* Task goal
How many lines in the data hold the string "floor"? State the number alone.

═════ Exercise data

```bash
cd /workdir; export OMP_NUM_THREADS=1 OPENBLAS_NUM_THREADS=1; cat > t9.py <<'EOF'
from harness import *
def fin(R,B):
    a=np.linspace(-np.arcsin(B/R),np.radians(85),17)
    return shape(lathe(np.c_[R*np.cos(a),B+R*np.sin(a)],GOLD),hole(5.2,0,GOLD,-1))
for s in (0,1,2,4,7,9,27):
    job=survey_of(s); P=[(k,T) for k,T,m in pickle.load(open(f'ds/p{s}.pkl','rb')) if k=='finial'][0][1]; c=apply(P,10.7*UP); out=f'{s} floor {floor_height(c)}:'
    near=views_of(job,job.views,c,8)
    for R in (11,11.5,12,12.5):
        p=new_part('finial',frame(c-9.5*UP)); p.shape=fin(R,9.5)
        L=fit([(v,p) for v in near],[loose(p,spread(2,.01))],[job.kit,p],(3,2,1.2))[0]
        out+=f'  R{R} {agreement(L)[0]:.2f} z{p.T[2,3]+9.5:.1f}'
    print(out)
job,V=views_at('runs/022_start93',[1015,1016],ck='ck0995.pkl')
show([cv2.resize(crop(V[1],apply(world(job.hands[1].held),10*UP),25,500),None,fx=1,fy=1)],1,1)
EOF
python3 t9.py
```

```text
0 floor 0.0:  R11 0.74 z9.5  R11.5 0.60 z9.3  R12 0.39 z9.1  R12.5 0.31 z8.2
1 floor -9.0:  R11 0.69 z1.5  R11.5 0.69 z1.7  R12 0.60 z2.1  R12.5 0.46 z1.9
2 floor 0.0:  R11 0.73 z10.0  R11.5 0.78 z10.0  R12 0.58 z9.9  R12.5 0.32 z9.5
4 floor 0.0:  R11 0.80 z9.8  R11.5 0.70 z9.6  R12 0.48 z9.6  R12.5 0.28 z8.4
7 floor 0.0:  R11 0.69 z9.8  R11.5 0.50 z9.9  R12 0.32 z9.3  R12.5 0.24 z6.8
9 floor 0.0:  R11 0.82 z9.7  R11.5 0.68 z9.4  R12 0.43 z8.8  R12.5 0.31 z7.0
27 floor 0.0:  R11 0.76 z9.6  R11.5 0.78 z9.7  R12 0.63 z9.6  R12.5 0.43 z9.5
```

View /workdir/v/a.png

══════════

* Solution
8